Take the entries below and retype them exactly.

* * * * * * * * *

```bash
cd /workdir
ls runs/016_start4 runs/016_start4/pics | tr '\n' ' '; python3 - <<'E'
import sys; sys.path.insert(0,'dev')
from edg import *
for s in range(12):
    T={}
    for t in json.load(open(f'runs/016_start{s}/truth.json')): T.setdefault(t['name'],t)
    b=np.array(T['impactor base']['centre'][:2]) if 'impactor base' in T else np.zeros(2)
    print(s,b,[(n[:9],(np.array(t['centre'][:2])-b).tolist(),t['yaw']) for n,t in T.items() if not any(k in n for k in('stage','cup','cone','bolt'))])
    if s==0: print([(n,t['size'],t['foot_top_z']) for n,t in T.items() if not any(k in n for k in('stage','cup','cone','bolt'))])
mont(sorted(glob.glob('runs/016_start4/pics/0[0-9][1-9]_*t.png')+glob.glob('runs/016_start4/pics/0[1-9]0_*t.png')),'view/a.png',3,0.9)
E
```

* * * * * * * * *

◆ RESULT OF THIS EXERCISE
```bash
cd /workdir
ls runs/016_start4 runs/016_start4/pics | tr '\n' ' '; python3 - <<'E'
import sys; sys.path.insert(0,'dev')
from edg import *
for s in range(12):
    T={}
    for t in json.load(open(f'runs/016_start{s}/truth.json')): T.setdefault(t['name'],t)
    b=np.array(T['impactor base']['centre'][:2]) if 'impactor base' in T else np.zeros(2)
    print(s,b,[(n[:9],(np.array(t['centre'][:2])-b).tolist(),t['yaw']) for n,t in T.items() if not any(k in n for k in('stage','cup','cone','bolt'))])
    if s==0: print([(n,t['size'],t['foot_top_z']) for n,t in T.items() if not any(k in n for k in('stage','cup','cone','bolt'))])
mont(sorted(glob.glob('runs/016_start4/pics/0[0-9][1-9]_*t.png')+glob.glob('runs/016_start4/pics/0[1-9]0_*t.png')),'view/a.png',3,0.9)
E
```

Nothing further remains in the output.